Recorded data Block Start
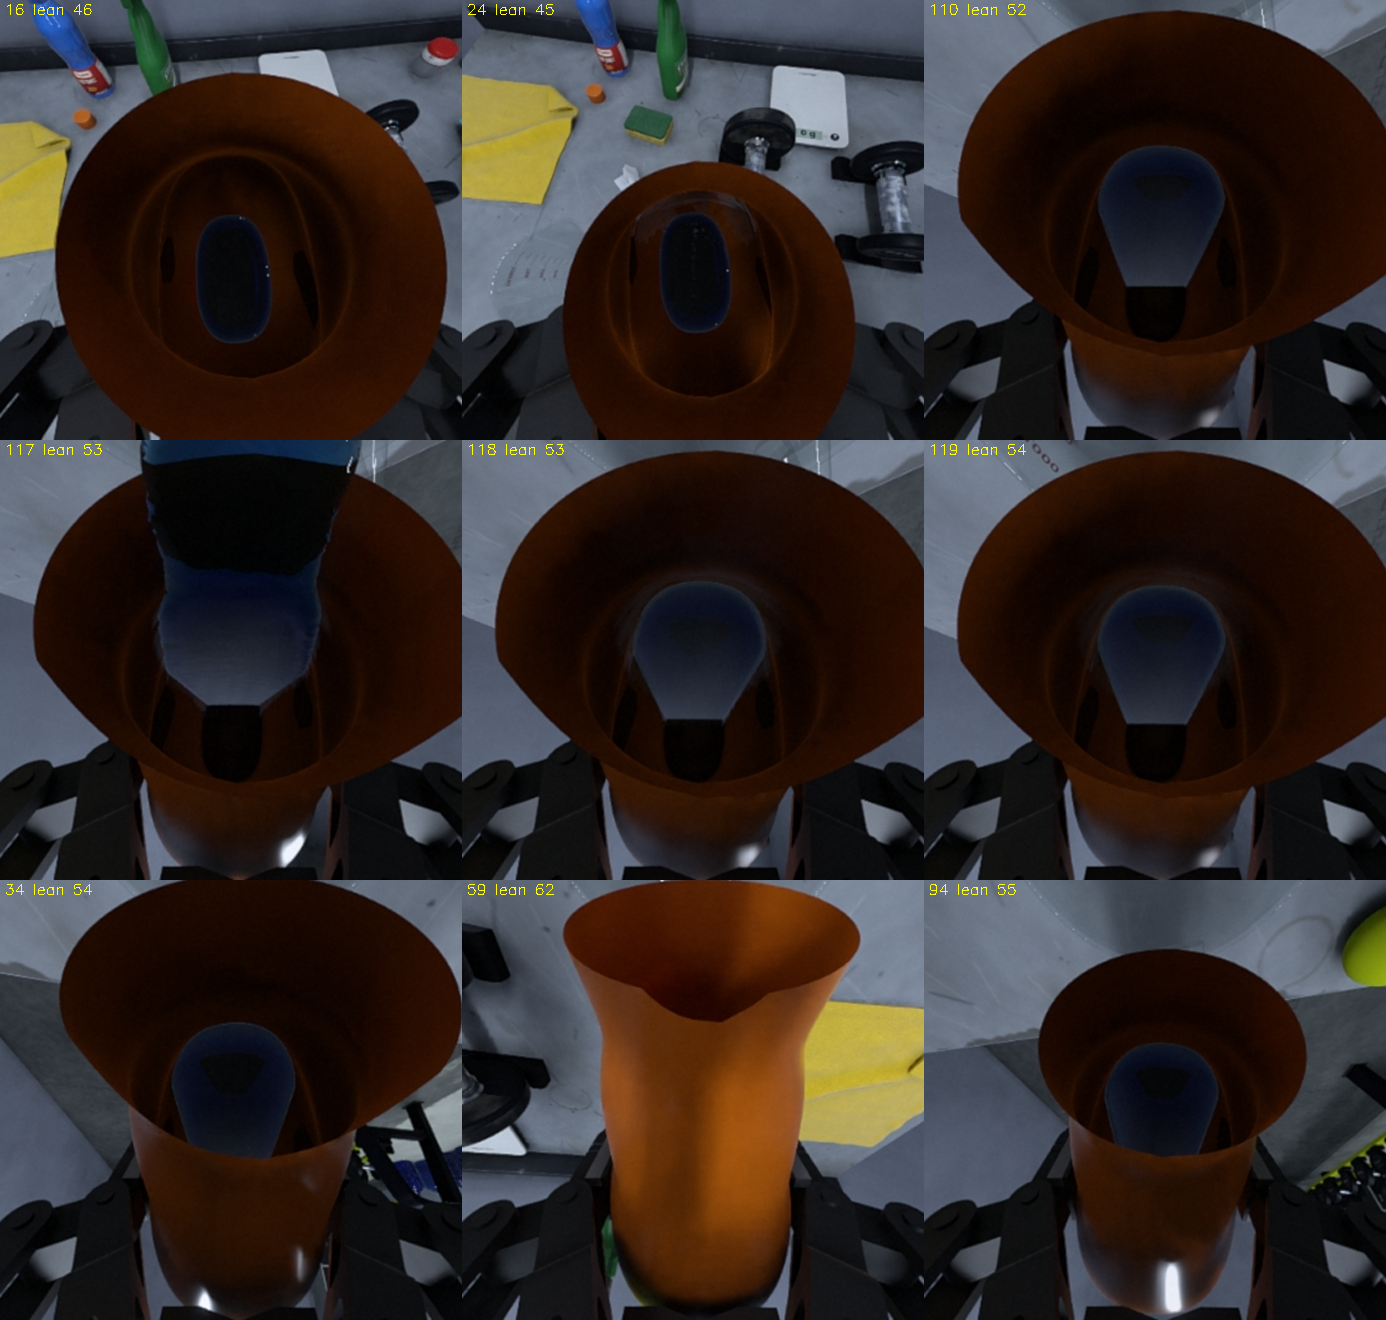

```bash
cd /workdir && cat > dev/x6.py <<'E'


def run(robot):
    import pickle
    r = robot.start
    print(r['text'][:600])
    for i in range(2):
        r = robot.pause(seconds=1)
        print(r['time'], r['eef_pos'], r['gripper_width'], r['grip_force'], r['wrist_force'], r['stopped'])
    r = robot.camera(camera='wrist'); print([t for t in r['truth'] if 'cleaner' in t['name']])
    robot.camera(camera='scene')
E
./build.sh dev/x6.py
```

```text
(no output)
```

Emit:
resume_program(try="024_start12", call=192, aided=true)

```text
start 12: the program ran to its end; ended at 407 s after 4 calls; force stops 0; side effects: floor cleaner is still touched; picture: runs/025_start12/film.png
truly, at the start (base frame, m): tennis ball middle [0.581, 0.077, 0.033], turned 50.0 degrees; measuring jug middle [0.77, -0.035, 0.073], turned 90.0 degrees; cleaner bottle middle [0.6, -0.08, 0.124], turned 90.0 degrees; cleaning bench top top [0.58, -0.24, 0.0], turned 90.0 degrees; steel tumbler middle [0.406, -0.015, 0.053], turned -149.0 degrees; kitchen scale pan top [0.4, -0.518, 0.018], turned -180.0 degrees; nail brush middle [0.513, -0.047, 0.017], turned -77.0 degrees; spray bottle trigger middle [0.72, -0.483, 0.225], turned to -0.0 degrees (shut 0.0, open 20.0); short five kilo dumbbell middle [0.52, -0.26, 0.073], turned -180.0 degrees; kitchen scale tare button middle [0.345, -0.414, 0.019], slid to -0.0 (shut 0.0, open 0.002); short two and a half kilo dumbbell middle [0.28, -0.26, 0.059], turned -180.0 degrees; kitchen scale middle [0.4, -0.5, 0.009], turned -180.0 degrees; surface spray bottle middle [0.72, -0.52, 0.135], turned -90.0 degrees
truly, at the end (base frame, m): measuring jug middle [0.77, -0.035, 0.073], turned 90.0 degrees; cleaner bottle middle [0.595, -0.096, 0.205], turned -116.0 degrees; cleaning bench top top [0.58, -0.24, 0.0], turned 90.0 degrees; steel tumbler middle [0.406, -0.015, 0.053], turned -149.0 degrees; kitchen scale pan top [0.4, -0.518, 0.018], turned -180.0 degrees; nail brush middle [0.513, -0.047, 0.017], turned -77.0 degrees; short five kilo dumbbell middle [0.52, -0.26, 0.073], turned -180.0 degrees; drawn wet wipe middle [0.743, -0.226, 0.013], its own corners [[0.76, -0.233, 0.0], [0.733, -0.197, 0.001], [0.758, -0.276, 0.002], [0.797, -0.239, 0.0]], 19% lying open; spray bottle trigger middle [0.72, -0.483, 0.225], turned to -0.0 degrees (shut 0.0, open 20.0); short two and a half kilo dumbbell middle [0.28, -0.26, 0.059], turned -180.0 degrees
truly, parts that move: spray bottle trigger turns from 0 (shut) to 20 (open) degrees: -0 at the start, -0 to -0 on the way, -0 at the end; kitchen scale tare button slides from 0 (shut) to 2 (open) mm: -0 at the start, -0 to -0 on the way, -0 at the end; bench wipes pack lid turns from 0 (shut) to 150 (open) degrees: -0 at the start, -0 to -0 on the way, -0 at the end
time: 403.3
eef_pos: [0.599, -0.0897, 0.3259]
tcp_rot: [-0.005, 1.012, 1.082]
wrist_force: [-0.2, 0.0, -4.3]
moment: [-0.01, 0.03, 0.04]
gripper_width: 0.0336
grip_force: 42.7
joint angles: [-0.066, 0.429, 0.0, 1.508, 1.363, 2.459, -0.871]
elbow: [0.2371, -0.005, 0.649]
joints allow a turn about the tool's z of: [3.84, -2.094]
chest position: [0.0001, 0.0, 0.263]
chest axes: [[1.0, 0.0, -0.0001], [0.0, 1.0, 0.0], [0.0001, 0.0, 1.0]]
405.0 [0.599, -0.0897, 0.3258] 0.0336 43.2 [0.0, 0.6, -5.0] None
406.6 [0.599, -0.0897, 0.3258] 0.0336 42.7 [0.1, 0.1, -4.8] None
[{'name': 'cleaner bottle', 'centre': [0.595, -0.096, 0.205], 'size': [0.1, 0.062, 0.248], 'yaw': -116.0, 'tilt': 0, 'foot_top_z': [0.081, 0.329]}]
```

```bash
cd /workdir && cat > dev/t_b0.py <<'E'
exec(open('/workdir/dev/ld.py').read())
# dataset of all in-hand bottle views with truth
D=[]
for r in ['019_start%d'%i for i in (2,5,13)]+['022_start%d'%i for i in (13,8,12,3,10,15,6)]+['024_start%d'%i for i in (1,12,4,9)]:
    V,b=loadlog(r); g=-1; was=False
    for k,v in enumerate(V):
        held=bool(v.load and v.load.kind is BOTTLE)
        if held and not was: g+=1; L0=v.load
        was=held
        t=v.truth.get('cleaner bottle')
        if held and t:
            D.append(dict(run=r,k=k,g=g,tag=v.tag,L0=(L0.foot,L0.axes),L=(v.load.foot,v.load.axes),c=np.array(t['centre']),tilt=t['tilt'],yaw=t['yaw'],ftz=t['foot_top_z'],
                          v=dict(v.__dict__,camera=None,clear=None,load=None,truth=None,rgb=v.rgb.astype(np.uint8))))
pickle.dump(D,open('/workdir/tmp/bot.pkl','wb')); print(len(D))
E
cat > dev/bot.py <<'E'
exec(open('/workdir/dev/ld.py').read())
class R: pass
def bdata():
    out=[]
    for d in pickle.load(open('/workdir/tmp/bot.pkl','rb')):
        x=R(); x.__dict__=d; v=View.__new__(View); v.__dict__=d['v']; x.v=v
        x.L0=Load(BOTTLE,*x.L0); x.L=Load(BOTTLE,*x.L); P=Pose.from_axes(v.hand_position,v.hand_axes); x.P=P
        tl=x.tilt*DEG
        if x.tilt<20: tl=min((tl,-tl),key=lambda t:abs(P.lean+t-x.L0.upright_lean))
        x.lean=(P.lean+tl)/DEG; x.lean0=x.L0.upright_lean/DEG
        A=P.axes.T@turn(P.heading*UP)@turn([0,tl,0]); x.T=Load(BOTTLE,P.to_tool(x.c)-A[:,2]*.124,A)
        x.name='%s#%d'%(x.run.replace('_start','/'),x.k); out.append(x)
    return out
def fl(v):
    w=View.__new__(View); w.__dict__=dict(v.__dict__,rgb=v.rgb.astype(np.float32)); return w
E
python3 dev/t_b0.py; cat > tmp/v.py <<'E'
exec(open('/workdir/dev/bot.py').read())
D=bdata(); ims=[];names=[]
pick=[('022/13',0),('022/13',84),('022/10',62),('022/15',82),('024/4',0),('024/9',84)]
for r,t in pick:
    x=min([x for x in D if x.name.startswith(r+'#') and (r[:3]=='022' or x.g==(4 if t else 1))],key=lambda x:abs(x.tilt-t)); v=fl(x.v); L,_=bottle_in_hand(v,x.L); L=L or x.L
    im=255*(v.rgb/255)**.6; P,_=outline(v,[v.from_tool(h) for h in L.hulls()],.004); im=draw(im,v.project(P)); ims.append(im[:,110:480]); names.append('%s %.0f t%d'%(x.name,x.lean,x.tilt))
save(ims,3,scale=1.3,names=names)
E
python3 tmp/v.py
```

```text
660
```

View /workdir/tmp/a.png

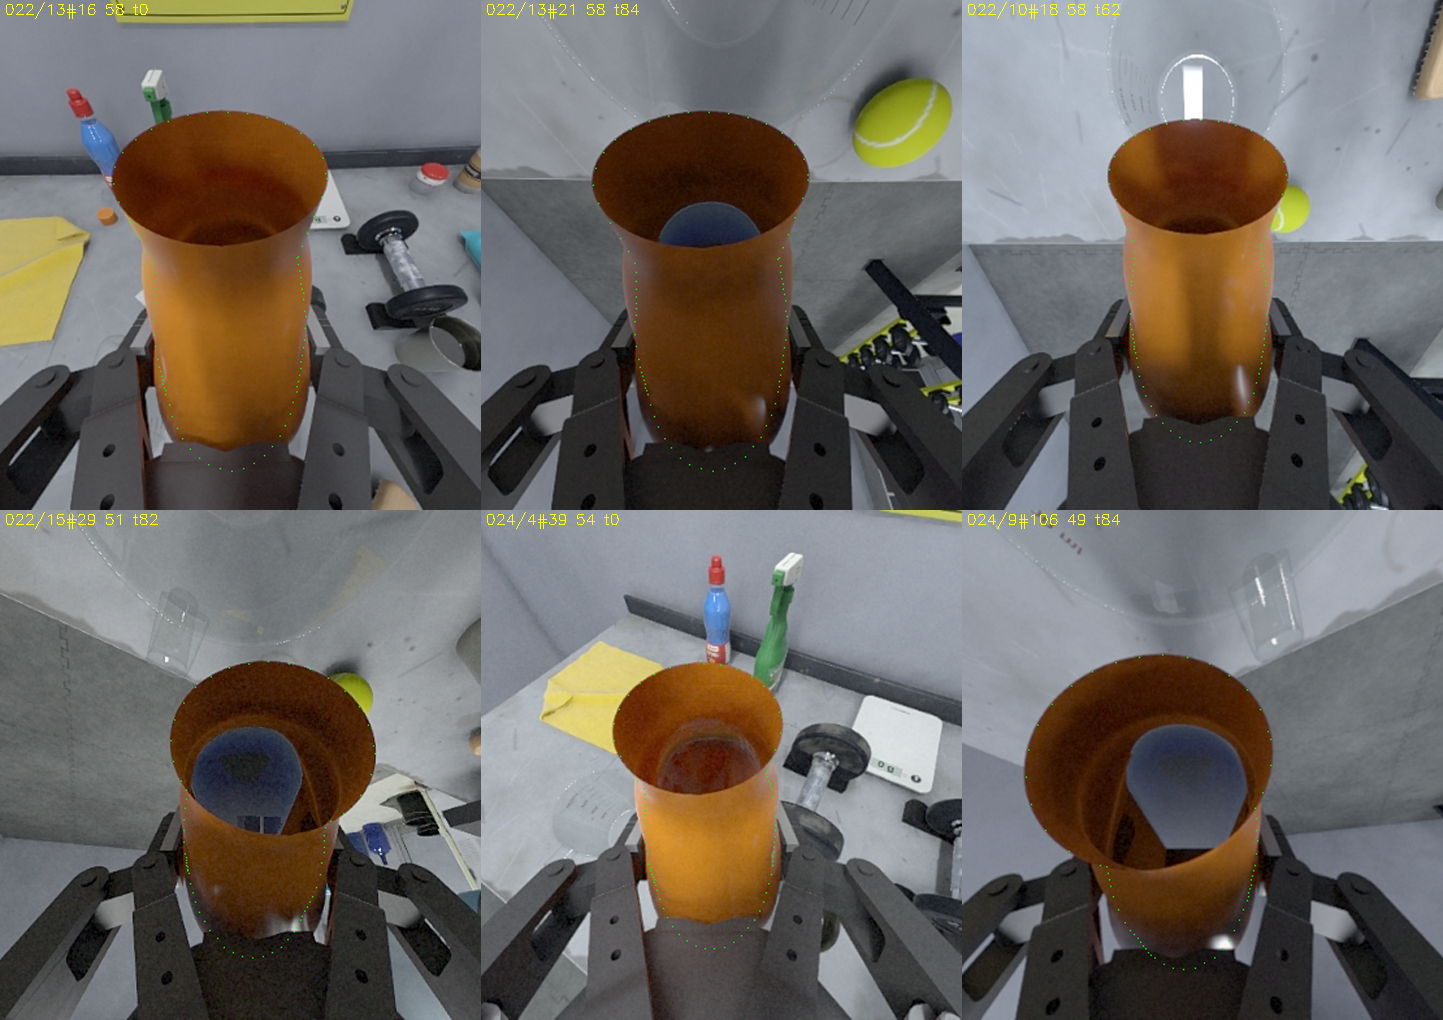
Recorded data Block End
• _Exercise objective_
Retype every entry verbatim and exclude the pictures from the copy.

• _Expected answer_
```bash
cd /workdir && cat > dev/x6.py <<'E'


def run(robot):
    import pickle
    r = robot.start
    print(r['text'][:600])
    for i in range(2):
        r = robot.pause(seconds=1)
        print(r['time'], r['eef_pos'], r['gripper_width'], r['grip_force'], r['wrist_force'], r['stopped'])
    r = robot.camera(camera='wrist'); print([t for t in r['truth'] if 'cleaner' in t['name']])
    robot.camera(camera='scene')
E
./build.sh dev/x6.py
```

```text
(no output)
```

Emit:
resume_program(try="024_start12", call=192, aided=true)

```text
start 12: the program ran to its end; ended at 407 s after 4 calls; force stops 0; side effects: floor cleaner is still touched; picture: runs/025_start12/film.png
truly, at the start (base frame, m): tennis ball middle [0.581, 0.077, 0.033], turned 50.0 degrees; measuring jug middle [0.77, -0.035, 0.073], turned 90.0 degrees; cleaner bottle middle [0.6, -0.08, 0.124], turned 90.0 degrees; cleaning bench top top [0.58, -0.24, 0.0], turned 90.0 degrees; steel tumbler middle [0.406, -0.015, 0.053], turned -149.0 degrees; kitchen scale pan top [0.4, -0.518, 0.018], turned -180.0 degrees; nail brush middle [0.513, -0.047, 0.017], turned -77.0 degrees; spray bottle trigger middle [0.72, -0.483, 0.225], turned to -0.0 degrees (shut 0.0, open 20.0); short five kilo dumbbell middle [0.52, -0.26, 0.073], turned -180.0 degrees; kitchen scale tare button middle [0.345, -0.414, 0.019], slid to -0.0 (shut 0.0, open 0.002); short two and a half kilo dumbbell middle [0.28, -0.26, 0.059], turned -180.0 degrees; kitchen scale middle [0.4, -0.5, 0.009], turned -180.0 degrees; surface spray bottle middle [0.72, -0.52, 0.135], turned -90.0 degrees
truly, at the end (base frame, m): measuring jug middle [0.77, -0.035, 0.073], turned 90.0 degrees; cleaner bottle middle [0.595, -0.096, 0.205], turned -116.0 degrees; cleaning bench top top [0.58, -0.24, 0.0], turned 90.0 degrees; steel tumbler middle [0.406, -0.015, 0.053], turned -149.0 degrees; kitchen scale pan top [0.4, -0.518, 0.018], turned -180.0 degrees; nail brush middle [0.513, -0.047, 0.017], turned -77.0 degrees; short five kilo dumbbell middle [0.52, -0.26, 0.073], turned -180.0 degrees; drawn wet wipe middle [0.743, -0.226, 0.013], its own corners [[0.76, -0.233, 0.0], [0.733, -0.197, 0.001], [0.758, -0.276, 0.002], [0.797, -0.239, 0.0]], 19% lying open; spray bottle trigger middle [0.72, -0.483, 0.225], turned to -0.0 degrees (shut 0.0, open 20.0); short two and a half kilo dumbbell middle [0.28, -0.26, 0.059], turned -180.0 degrees
truly, parts that move: spray bottle trigger turns from 0 (shut) to 20 (open) degrees: -0 at the start, -0 to -0 on the way, -0 at the end; kitchen scale tare button slides from 0 (shut) to 2 (open) mm: -0 at the start, -0 to -0 on the way, -0 at the end; bench wipes pack lid turns from 0 (shut) to 150 (open) degrees: -0 at the start, -0 to -0 on the way, -0 at the end
time: 403.3
eef_pos: [0.599, -0.0897, 0.3259]
tcp_rot: [-0.005, 1.012, 1.082]
wrist_force: [-0.2, 0.0, -4.3]
moment: [-0.01, 0.03, 0.04]
gripper_width: 0.0336
grip_force: 42.7
joint angles: [-0.066, 0.429, 0.0, 1.508, 1.363, 2.459, -0.871]
elbow: [0.2371, -0.005, 0.649]
joints allow a turn about the tool's z of: [3.84, -2.094]
chest position: [0.0001, 0.0, 0.263]
chest axes: [[1.0, 0.0, -0.0001], [0.0, 1.0, 0.0], [0.0001, 0.0, 1.0]]
405.0 [0.599, -0.0897, 0.3258] 0.0336 43.2 [0.0, 0.6, -5.0] None
406.6 [0.599, -0.0897, 0.3258] 0.0336 42.7 [0.1, 0.1, -4.8] None
[{'name': 'cleaner bottle', 'centre': [0.595, -0.096, 0.205], 'size': [0.1, 0.062, 0.248], 'yaw': -116.0, 'tilt': 0, 'foot_top_z': [0.081, 0.329]}]
```

```bash
cd /workdir && cat > dev/t_b0.py <<'E'
exec(open('/workdir/dev/ld.py').read())
# dataset of all in-hand bottle views with truth
D=[]
for r in ['019_start%d'%i for i in (2,5,13)]+['022_start%d'%i for i in (13,8,12,3,10,15,6)]+['024_start%d'%i for i in (1,12,4,9)]:
    V,b=loadlog(r); g=-1; was=False
    for k,v in enumerate(V):
        held=bool(v.load and v.load.kind is BOTTLE)
        if held and not was: g+=1; L0=v.load
        was=held
        t=v.truth.get('cleaner bottle')
        if held and t:
            D.append(dict(run=r,k=k,g=g,tag=v.tag,L0=(L0.foot,L0.axes),L=(v.load.foot,v.load.axes),c=np.array(t['centre']),tilt=t['tilt'],yaw=t['yaw'],ftz=t['foot_top_z'],
                          v=dict(v.__dict__,camera=None,clear=None,load=None,truth=None,rgb=v.rgb.astype(np.uint8))))
pickle.dump(D,open('/workdir/tmp/bot.pkl','wb')); print(len(D))
E
cat > dev/bot.py <<'E'
exec(open('/workdir/dev/ld.py').read())
class R: pass
def bdata():
    out=[]
    for d in pickle.load(open('/workdir/tmp/bot.pkl','rb')):
        x=R(); x.__dict__=d; v=View.__new__(View); v.__dict__=d['v']; x.v=v
        x.L0=Load(BOTTLE,*x.L0); x.L=Load(BOTTLE,*x.L); P=Pose.from_axes(v.hand_position,v.hand_axes); x.P=P
        tl=x.tilt*DEG
        if x.tilt<20: tl=min((tl,-tl),key=lambda t:abs(P.lean+t-x.L0.upright_lean))
        x.lean=(P.lean+tl)/DEG; x.lean0=x.L0.upright_lean/DEG
        A=P.axes.T@turn(P.heading*UP)@turn([0,tl,0]); x.T=Load(BOTTLE,P.to_tool(x.c)-A[:,2]*.124,A)
        x.name='%s#%d'%(x.run.replace('_start','/'),x.k); out.append(x)
    return out
def fl(v):
    w=View.__new__(View); w.__dict__=dict(v.__dict__,rgb=v.rgb.astype(np.float32)); return w
E
python3 dev/t_b0.py; cat > tmp/v.py <<'E'
exec(open('/workdir/dev/bot.py').read())
D=bdata(); ims=[];names=[]
pick=[('022/13',0),('022/13',84),('022/10',62),('022/15',82),('024/4',0),('024/9',84)]
for r,t in pick:
    x=min([x for x in D if x.name.startswith(r+'#') and (r[:3]=='022' or x.g==(4 if t else 1))],key=lambda x:abs(x.tilt-t)); v=fl(x.v); L,_=bottle_in_hand(v,x.L); L=L or x.L
    im=255*(v.rgb/255)**.6; P,_=outline(v,[v.from_tool(h) for h in L.hulls()],.004); im=draw(im,v.project(P)); ims.append(im[:,110:480]); names.append('%s %.0f t%d'%(x.name,x.lean,x.tilt))
save(ims,3,scale=1.3,names=names)
E
python3 tmp/v.py
```

```text
660
```

View /workdir/tmp/a.png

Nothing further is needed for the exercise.